単語自体の意味としては理解できると思うが、これでは相手の立場に沿ってない。
英語を日本語に直訳しても分かりにくいことってよくあるでしょ。
日本の文化や言葉のニュアンス、それらをうまく汲み取って訳してこそ本当に伝わる。
そもそも、こんなにたくさんイッキに聞かれたところで混乱しまくりだと思う。
要素だけでも5つもある(①~⑤)。
だから少なくとも準備は必要。
今回はもう長くなるので、この準備について次回に詳しく書く。
ただね、学生の皆さん、準備というものは「この質問に対してはこう答えよう」という一問一答式で考えてもうまくいかない。
自分の根底にある考え方や信念、こういうものを言葉にしておくと何を聞かれても大丈夫になるものだよ。

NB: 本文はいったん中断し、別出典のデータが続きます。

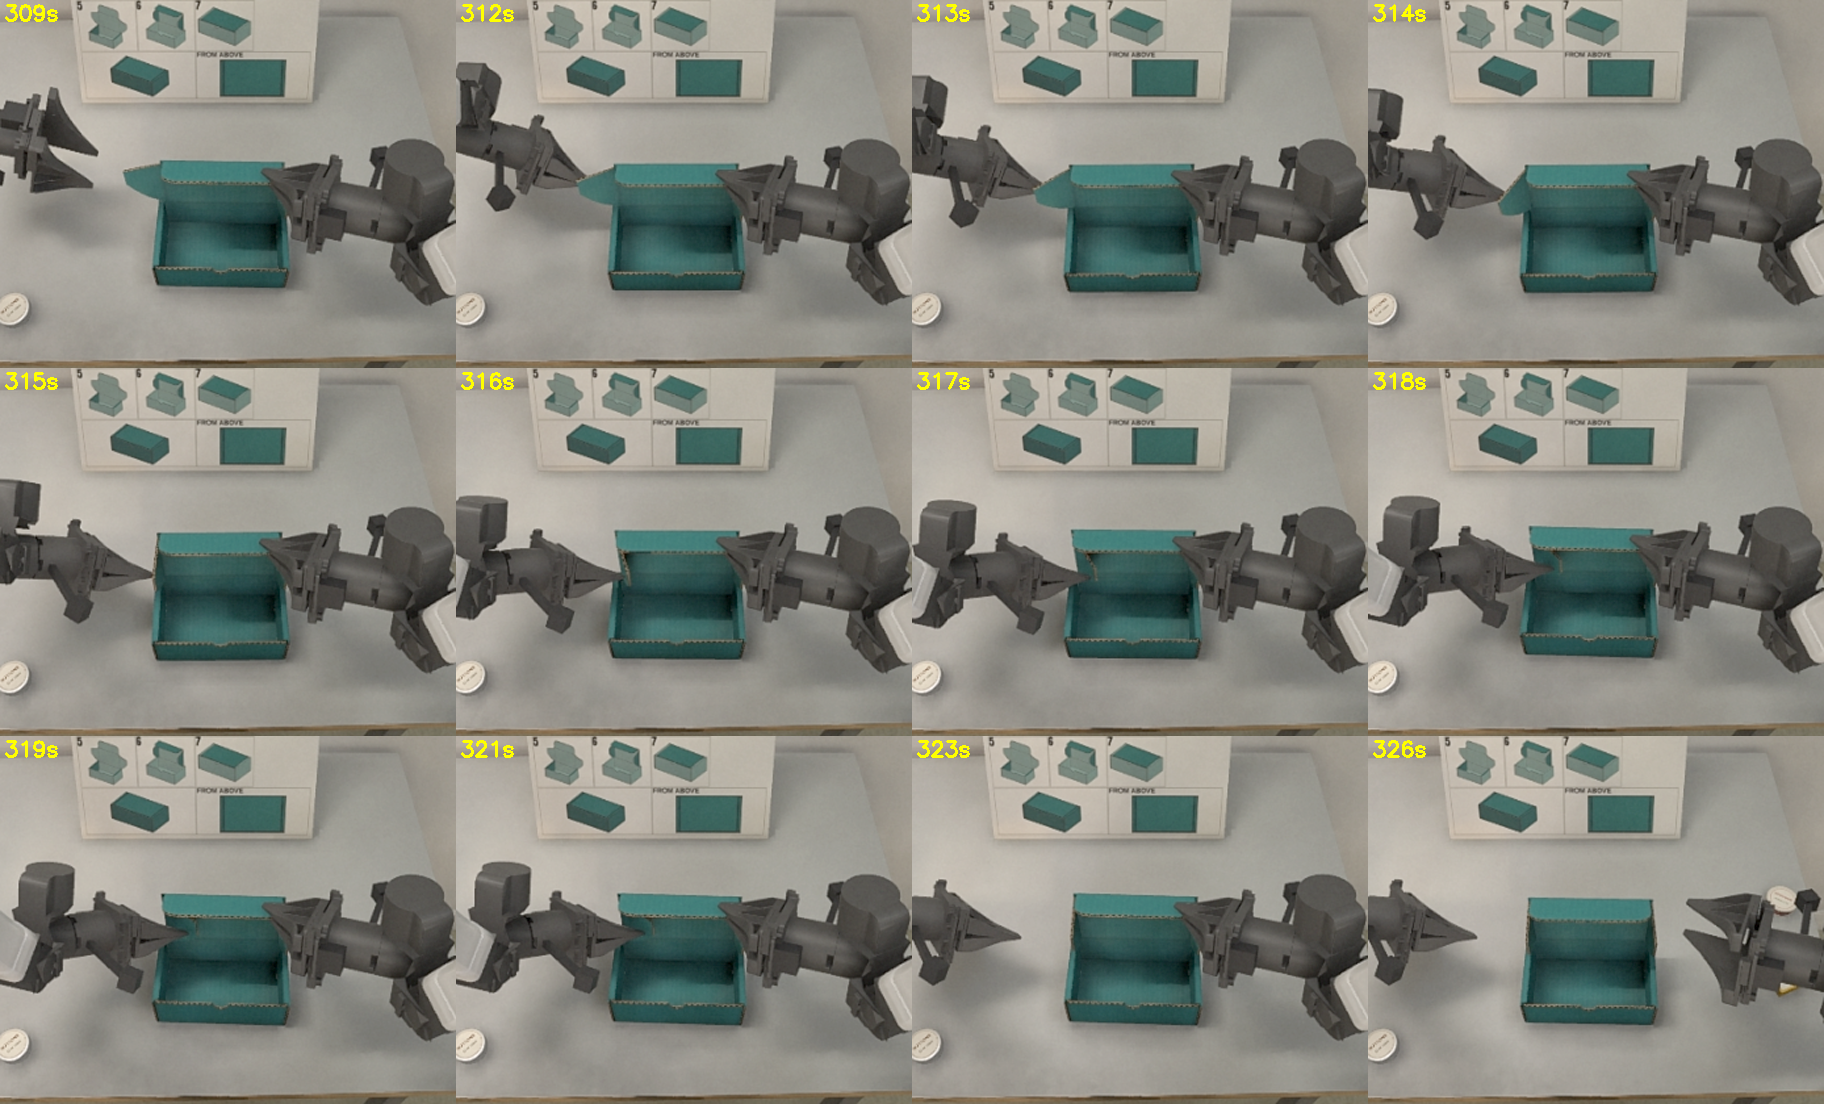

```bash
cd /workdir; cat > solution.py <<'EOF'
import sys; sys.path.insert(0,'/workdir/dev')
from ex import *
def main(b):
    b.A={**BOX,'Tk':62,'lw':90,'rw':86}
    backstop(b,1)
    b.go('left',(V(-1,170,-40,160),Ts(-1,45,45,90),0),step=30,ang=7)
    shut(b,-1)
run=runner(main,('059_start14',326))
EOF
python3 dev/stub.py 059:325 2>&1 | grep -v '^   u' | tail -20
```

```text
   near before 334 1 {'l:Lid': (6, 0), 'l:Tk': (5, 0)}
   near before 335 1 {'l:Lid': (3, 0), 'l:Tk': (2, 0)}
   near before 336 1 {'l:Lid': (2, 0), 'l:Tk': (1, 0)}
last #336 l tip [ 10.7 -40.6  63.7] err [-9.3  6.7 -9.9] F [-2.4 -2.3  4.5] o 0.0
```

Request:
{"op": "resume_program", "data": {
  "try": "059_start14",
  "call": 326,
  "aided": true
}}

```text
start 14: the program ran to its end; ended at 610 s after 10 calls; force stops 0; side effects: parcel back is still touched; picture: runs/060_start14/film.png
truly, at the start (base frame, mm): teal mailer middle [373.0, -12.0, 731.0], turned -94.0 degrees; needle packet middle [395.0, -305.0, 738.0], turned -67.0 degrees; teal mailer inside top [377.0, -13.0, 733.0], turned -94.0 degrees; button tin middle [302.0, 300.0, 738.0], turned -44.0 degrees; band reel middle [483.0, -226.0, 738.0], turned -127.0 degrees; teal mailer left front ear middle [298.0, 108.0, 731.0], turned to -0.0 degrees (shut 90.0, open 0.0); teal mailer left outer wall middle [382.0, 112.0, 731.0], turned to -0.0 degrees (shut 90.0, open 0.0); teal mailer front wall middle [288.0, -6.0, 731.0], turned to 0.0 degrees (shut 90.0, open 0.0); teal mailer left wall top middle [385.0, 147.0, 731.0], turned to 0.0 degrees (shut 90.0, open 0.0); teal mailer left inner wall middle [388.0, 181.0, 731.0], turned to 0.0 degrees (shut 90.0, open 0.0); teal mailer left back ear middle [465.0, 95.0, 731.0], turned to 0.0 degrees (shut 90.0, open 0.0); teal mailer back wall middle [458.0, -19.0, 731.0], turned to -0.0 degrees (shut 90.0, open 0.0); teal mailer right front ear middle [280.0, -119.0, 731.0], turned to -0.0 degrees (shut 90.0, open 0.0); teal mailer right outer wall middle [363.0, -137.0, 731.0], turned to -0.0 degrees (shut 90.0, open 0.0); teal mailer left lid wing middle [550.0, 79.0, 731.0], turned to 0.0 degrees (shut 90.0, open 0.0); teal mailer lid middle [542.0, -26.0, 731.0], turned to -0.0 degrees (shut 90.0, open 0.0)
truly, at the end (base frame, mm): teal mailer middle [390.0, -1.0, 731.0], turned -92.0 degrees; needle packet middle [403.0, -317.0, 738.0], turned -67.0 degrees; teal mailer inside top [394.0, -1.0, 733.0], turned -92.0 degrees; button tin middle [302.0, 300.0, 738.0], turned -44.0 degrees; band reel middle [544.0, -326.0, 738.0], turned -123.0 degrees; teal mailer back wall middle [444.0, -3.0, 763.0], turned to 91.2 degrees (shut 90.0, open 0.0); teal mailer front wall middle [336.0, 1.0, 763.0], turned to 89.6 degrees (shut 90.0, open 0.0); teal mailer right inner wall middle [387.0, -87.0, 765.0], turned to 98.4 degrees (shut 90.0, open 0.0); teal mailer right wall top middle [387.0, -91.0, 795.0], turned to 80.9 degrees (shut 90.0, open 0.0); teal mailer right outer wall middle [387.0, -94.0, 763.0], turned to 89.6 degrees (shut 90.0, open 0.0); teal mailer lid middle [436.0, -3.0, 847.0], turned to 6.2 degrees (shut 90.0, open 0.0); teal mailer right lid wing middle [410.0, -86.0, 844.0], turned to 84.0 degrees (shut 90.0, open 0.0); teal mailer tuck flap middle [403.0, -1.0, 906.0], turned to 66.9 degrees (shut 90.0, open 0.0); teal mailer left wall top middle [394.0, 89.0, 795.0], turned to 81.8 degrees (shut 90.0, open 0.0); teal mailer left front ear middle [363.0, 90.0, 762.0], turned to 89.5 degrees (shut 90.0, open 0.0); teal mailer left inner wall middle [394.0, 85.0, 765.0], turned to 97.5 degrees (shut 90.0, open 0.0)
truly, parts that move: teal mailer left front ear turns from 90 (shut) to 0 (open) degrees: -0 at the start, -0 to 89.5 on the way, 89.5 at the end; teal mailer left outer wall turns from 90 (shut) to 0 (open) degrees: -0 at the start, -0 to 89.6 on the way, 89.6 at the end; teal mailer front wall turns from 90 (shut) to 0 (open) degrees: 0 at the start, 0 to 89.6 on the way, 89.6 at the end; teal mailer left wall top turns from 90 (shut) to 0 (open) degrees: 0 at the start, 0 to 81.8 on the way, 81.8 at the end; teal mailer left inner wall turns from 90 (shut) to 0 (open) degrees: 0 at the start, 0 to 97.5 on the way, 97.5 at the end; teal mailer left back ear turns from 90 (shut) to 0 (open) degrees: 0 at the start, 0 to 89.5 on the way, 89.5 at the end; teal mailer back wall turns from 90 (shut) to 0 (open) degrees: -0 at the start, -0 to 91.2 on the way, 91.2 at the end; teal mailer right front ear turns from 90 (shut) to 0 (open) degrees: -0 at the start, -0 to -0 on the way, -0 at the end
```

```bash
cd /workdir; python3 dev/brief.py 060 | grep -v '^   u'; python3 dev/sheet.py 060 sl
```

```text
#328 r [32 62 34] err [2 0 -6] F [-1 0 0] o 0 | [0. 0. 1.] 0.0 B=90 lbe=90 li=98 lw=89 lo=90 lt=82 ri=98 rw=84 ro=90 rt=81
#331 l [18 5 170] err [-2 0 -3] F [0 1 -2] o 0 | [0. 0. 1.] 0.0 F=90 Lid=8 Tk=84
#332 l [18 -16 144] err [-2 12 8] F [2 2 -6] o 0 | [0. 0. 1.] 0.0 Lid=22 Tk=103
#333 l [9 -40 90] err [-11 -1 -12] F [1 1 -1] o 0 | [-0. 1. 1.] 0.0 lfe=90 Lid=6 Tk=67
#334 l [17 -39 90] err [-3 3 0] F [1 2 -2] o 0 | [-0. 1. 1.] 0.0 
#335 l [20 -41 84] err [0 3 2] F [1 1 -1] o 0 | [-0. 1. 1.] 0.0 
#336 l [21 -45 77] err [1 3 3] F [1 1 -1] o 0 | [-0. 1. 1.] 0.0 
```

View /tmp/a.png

自分の芯に気づき、言葉で表現できるようにしておけ、ということね。
そして「自分はこういう人間です!」いうオーラをまとえ、ってこと。
「そんなの無理」なんて思った?
でも大丈夫。
それが理論だよ。
芯は自分の中に既にあるもの。
だから「作れ」ではなく、「気づけ」なんだよ。
ただ学生さんにとって一番難しいのはココだよね。
実際にこれまでたくさんの指導をしてきてそれはすごく感じるし、共感できる。
でもちゃんと理論を理解すれば大丈夫。
そこまで行き着いて、初めて本当の意味の翻訳と言っていいと思う。
この理論については次回に書く。
最後に。
今回のテーマは、
「採用・就活は理論」
採用する側(企業)、採用される側(学生)、両者に理論が必要だと思う。
今回の例で言えば、上記の[A]を[B]へ言葉として翻訳(直訳)するところまでは採用する側(企業)でやっていいんじゃないかな。
さらには、[B]をいっぺんに質問するのではなく、一つ一つ分けて聞くと学生にとっては分かりやすくて混乱を招かない。
これが採用する側(企業)の理論。
そして、[B]に対する回答を準備するのは学生側に必要なこと。
それを採用する側(企業)が理解できるように翻訳して話せる状態にまでしておくこと、これが準備。
これこそが採用される側(学生)の理論。
共通言語を開発するには、まずこれらの理論を明確にしておく必要がありそう。